После этого Иван решил перебраться на дачу и до школы не появляться в городе. Тем более что дело о нападении на кавказцев, как и следовало ожидать, уже было заведено. Правосудие вовсю шустрило, чтобы угодить газетам. Хватит приключений. Да и привести в порядок разбитое лицо, с впечатанным под левый глаз радужным синяком и разорванной губой, тоже лучше всего было там, в одиночестве и раздумьях, что же это происходит и с ним, и вокруг него.
Но недолго он и предавался размышлениям, хорошо или плохо это было, что он ввязался в драку, недолго и мучился совестью. Ввязался — потому что покусывало, саднило внутри болью от бездействия и безволия, требовало хорошей встряски. Вот она и подвернулась. Что дальше — видно будет. Пойдет в школу — невольно отступит опять в возраст и положение недоросля, примет полагающиеся правила, из которых он вырос, и надо будет почти год ежиться в них, пока не выйдет на полную свободу.
А пока… пока дни за днями проходили у Ивана в приятном и каком-то приподнятом, сытящем его безделье. Никто не мешал ему, не командовал и не направлял, и не было у него, казалось, даже перед собой никаких обязанностей. Соседи справа уезжали в эту пору на своем катере на Байкал, а соседи слева за густо разросшимися кустами малины были не слышны и не видны.
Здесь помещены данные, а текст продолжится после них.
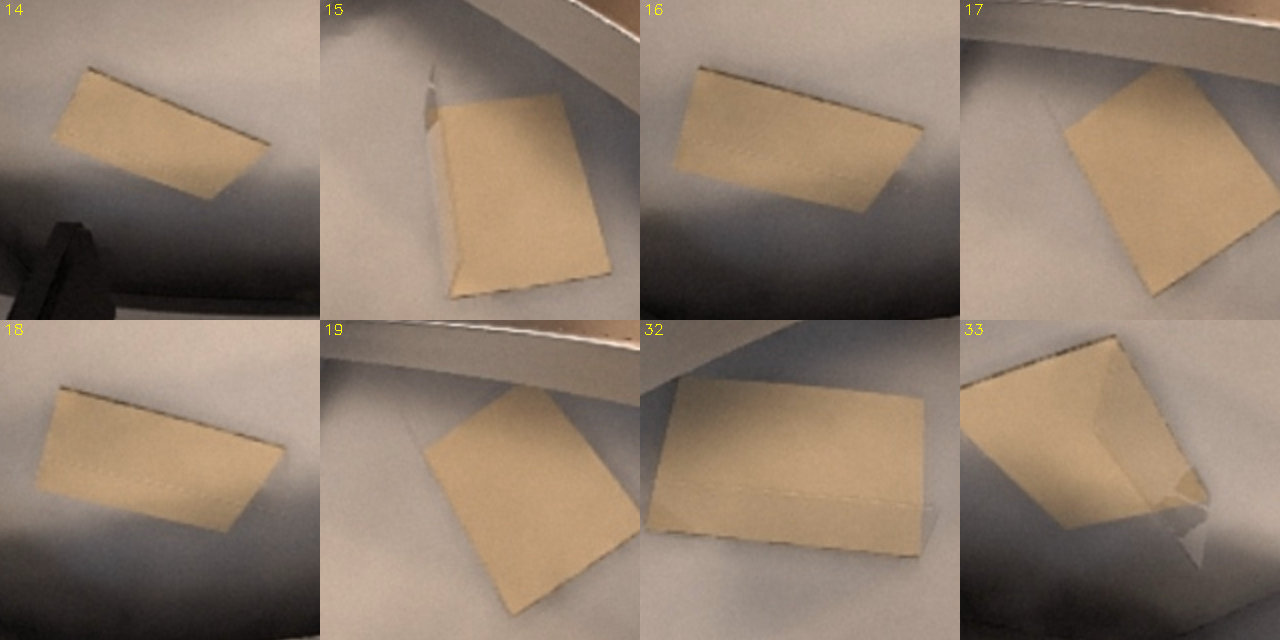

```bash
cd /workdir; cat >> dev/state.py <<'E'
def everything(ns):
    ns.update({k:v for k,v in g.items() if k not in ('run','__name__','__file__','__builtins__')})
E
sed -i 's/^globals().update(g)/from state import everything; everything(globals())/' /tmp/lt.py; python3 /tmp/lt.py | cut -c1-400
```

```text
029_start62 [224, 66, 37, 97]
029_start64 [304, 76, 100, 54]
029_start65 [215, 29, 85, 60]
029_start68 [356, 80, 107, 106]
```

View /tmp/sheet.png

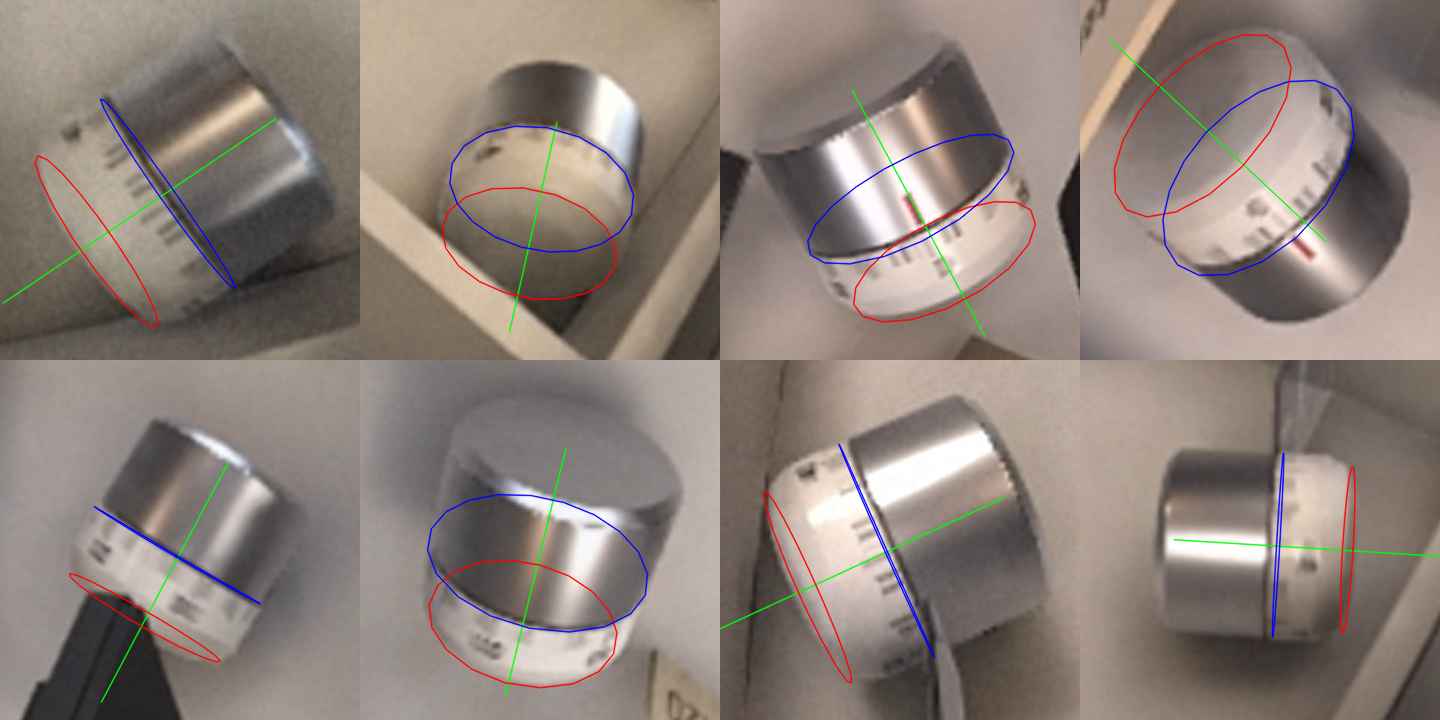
Грядки без матери запущены были с весны, но в густой и сопревшей, лежавшей мочалкой, траве сидела крепкая морковка, за дровяником среди хлама расползлись по сторонам и ровно горели глянцевым золотистым светом кабачки, под неокученной и тонкой, казавшейся дикой, картофельной ботвой прятались изрядные клубни. И теплой печалью ложилось на сердце: забросили посадки, а они сумели сами постоять за себя и взять у набросившегося на них беспрепятственно полчища сорняков и корм, и влагу, и солнце. На ягодных кустах и сквозь дубраву крапивы и осота чернела и краснела смородина, багровел полосатый крыжовник… и все это в тихие и солнечные дни сидело смиренно и терпеливо, приготавливаясь опасть вместе с листом и уже опадая… Иван ленился готовить себе обеды и по часу-полтора пасся в ягоднике, грыз морковку, а вечерами, вполне сытый и умиротворенный, окунался в печаль уходящего лета. И расслабленно и приятно ощущал, как она, эта печаль, чуть колеблющимся, чуть волнующимся дыханием вплетается в его дыхание. Это было внове, и Иван затаенно прислушивался к себе. До того он знал два состояния погоды — плохая и хорошая, удобная и неудобная для прогулок, а оказалось, что выпадают часы и дни, благоприятные для созревания глубинных чувств и проницательности: смотришь и видишь скрытое, неразличимое в другое время, чувствуешь, как открываются в тебе какие-то поры и сладкая мука жизни вливается в них и начинает щемить сердце. В тысячный и тысячный раз смотрел он в обращенный к Байкалу раствор ангарской мощной струи, то темной, то голубой, то серой, то гладкой, то бьющейся в волнах, но впервые, заскользив по ней все быстрее и быстрее, он вдруг поднялся в высоту и с восторгом, паря, как птица, разом охватил и впустил в себя все далеко живущее вокруг по обоим берегам реки. Для чего-то поспевал он неведомого, какие-то пробивались в нем новые чувственные струи. И так приятно, так сладко было обмирать, внимая этому новому дыханию, которое, казалось, навеивалось со стороны!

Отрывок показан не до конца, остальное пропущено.